Couldn’t agree more with this – Jaws has great characters and pacing that lets you breathe and build up dread, rather than simply escalating action to the point of exhaustion. See following article with Lindelof interview for comparison.

“As a business model, Jaws may well have upended the movie industry. Creatively, though, it’s increasingly strange to blame Jaws for spawning the modern blockbuster, given how little Steven Spielberg’s esoteric, character-driven story has in common with today’s action extravaganzas. Compared with movies like Pacific Rim, World War Z and White House Down, Jaws is an art-house film. And a very good one: the film built suspense by focusing on what you couldn’t see more than on what you could. The young swimmer, up to her shoulders in murky water. A boy’s dangling legs, viewed from under the water. A swaying fishing boat, creaking eerily in the darkness.”

Damon Lindelof on Blockbuster Screenwriting by Scott Brown of Vulture Magazine

It’s somewhat disingenuous coming from Lindelof, since he’s the crafter of many of Hollywood’s current blockbusters (including Star Trek: Into Darkness, which falls prey to the very escalation he mentions in the paragraph before the one I pulled), but it’s an interesting insight into the Hollywood mindset.

But Hollywood’s gigantism, Lindelof points out, is practically algorithmic—and the effect tendrils all the way down to the storytelling level.
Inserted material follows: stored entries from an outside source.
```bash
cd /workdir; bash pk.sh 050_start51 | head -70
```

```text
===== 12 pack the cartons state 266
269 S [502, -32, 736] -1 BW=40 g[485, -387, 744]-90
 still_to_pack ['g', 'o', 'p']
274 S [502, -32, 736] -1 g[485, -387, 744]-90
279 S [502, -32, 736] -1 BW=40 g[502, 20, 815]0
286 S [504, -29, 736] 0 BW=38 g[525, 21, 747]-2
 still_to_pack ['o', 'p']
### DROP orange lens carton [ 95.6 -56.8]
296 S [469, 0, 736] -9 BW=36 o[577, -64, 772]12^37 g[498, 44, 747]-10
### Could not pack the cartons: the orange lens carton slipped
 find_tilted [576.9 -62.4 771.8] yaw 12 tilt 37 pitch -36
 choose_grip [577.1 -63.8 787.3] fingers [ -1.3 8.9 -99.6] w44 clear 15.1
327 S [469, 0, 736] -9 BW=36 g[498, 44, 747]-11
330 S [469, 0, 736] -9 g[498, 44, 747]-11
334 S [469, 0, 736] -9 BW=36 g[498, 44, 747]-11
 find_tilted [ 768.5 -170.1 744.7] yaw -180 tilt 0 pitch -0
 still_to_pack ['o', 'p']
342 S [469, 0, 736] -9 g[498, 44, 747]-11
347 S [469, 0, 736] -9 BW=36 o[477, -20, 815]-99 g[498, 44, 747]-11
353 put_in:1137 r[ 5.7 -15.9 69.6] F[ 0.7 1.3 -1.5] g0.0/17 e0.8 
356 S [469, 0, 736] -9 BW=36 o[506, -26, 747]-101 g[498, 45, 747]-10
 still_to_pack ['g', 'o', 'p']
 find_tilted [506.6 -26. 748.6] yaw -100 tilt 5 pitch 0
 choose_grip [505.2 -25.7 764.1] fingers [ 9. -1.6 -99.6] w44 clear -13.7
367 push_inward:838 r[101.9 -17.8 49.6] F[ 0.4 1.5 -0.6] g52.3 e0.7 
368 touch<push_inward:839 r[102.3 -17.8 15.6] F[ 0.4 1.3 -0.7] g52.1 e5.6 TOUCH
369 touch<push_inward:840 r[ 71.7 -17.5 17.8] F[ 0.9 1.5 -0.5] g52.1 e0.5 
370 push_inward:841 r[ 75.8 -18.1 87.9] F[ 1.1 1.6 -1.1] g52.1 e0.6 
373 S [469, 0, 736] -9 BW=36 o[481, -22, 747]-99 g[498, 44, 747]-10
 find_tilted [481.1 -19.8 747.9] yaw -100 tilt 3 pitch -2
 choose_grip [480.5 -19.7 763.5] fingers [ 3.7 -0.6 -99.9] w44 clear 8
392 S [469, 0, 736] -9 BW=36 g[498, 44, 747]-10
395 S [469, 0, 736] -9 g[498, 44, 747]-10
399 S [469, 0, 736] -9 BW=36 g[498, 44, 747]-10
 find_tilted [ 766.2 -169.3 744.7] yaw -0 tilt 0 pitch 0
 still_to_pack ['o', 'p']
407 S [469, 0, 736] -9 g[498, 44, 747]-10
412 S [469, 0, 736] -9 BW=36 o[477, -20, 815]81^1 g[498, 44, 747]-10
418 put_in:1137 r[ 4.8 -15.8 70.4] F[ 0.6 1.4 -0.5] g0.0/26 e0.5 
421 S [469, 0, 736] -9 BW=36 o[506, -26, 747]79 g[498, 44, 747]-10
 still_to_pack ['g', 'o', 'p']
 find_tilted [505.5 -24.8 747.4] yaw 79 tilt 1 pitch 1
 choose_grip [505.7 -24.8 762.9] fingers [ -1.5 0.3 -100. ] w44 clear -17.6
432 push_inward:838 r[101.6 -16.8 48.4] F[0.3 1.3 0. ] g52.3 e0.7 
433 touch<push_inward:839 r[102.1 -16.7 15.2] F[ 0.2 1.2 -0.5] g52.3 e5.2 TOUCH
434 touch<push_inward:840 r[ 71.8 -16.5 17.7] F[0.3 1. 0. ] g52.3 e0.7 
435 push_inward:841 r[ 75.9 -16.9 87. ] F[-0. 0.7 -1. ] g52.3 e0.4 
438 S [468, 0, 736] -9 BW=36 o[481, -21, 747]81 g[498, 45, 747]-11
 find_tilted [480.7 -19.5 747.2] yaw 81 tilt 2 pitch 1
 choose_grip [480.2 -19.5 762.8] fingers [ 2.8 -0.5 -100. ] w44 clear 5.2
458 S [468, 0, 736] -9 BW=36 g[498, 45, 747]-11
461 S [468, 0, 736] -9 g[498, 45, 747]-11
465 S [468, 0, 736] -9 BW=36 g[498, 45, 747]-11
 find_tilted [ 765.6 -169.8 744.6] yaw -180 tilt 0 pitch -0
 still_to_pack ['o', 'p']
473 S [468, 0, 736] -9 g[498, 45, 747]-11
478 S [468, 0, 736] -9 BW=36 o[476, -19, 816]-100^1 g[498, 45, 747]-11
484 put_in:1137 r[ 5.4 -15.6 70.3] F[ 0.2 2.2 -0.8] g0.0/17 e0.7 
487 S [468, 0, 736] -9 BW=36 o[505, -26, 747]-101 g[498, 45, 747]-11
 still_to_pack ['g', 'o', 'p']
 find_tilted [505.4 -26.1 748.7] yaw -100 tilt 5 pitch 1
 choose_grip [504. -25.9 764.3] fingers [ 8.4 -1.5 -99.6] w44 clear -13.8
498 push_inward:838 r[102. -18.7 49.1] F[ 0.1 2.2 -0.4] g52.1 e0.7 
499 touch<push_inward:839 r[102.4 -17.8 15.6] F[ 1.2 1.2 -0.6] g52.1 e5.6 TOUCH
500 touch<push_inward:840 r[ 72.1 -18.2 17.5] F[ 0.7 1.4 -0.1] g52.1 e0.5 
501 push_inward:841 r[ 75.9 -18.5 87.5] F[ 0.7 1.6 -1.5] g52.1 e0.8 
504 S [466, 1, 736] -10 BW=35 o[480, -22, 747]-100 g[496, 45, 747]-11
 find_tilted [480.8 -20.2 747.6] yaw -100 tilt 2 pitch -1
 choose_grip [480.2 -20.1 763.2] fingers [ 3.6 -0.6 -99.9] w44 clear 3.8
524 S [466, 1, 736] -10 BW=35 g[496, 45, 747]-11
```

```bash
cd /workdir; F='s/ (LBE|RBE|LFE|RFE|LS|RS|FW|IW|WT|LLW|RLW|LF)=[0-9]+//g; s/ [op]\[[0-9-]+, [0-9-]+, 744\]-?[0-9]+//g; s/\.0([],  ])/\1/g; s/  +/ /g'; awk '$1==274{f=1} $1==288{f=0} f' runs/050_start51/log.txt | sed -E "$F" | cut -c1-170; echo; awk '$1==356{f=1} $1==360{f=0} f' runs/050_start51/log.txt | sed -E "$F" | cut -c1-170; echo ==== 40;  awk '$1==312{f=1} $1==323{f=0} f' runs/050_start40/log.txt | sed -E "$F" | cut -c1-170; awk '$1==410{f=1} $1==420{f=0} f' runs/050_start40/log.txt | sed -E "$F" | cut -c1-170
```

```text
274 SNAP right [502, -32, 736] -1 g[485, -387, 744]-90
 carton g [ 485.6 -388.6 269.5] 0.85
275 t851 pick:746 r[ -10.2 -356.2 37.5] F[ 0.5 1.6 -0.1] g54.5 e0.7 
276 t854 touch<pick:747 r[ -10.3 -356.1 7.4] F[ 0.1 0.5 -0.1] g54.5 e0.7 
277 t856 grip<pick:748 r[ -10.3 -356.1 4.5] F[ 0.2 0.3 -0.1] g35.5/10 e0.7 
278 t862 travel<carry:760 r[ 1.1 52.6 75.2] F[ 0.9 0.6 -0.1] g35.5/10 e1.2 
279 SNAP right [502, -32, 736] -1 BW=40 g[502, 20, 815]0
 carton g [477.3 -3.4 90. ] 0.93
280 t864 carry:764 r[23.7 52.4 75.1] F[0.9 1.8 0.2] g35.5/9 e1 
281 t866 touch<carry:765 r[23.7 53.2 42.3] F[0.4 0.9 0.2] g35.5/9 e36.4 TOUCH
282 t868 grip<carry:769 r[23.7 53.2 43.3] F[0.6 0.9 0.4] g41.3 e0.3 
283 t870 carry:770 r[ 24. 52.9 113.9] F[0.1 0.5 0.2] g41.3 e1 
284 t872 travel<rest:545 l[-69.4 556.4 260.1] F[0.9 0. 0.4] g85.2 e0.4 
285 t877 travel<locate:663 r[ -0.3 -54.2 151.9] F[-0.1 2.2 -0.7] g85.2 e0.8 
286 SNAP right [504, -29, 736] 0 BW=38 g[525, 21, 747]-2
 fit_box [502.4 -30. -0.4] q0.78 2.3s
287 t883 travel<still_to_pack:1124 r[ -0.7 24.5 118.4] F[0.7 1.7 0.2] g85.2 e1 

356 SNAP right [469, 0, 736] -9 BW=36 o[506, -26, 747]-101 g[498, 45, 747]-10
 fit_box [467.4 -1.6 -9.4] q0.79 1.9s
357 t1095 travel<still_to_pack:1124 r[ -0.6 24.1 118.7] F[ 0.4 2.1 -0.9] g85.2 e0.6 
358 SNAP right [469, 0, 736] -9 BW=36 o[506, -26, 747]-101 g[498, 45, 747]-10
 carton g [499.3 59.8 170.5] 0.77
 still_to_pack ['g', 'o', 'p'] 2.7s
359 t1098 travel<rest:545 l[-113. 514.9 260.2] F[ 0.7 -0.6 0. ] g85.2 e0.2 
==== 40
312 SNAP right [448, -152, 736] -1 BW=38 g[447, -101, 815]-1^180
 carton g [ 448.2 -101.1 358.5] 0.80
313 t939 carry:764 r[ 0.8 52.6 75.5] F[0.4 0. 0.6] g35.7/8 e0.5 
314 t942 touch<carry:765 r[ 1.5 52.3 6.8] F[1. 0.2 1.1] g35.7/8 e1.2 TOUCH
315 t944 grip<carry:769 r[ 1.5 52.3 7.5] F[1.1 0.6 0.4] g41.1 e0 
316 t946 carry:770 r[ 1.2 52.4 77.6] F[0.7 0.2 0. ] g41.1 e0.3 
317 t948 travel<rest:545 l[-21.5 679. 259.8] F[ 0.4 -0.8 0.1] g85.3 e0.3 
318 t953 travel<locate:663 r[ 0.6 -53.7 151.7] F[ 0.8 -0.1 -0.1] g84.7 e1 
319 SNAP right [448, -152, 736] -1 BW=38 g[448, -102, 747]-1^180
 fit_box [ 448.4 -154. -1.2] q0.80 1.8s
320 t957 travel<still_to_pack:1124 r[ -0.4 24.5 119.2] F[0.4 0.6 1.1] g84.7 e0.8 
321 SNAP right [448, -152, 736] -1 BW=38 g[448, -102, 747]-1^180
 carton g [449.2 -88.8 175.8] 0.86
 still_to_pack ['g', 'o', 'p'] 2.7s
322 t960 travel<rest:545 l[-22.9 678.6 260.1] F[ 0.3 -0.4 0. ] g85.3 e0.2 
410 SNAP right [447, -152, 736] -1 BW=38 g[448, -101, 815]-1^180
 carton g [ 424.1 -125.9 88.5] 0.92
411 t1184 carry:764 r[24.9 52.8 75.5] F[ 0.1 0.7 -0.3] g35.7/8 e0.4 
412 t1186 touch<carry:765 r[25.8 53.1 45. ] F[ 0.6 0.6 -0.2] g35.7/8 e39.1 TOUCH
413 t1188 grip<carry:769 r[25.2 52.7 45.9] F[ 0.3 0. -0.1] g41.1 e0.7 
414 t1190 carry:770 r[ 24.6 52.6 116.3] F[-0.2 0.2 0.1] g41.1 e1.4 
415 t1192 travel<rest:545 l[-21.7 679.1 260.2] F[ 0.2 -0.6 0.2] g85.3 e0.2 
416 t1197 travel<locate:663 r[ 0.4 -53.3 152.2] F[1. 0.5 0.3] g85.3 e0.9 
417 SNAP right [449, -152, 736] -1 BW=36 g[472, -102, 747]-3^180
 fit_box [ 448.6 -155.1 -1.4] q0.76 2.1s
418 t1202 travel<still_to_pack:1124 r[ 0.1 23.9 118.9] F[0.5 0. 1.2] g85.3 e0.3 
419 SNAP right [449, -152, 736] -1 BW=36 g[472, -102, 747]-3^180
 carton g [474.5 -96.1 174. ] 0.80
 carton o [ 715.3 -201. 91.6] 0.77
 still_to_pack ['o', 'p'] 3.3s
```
When ever-larger sums are spent to make and market ever-fewer, ever-bigger movies, and those movies are aimed at Imax screens, then world-­shattering comic-book I.P. and gigantic special effects are expected, with larger-than-life characters wielding those effects. No one necessarily asks for it; it just kind of happens. It’s what Lindelof calls Story Gravity, and dealing with it—whether that means resisting it or simply surfing it skillfully—is the great challenge of writing this new breed of tentpole blockbuster. The question used to be: How do we top ourselves? The new one seems to be: How do we stop ourselves?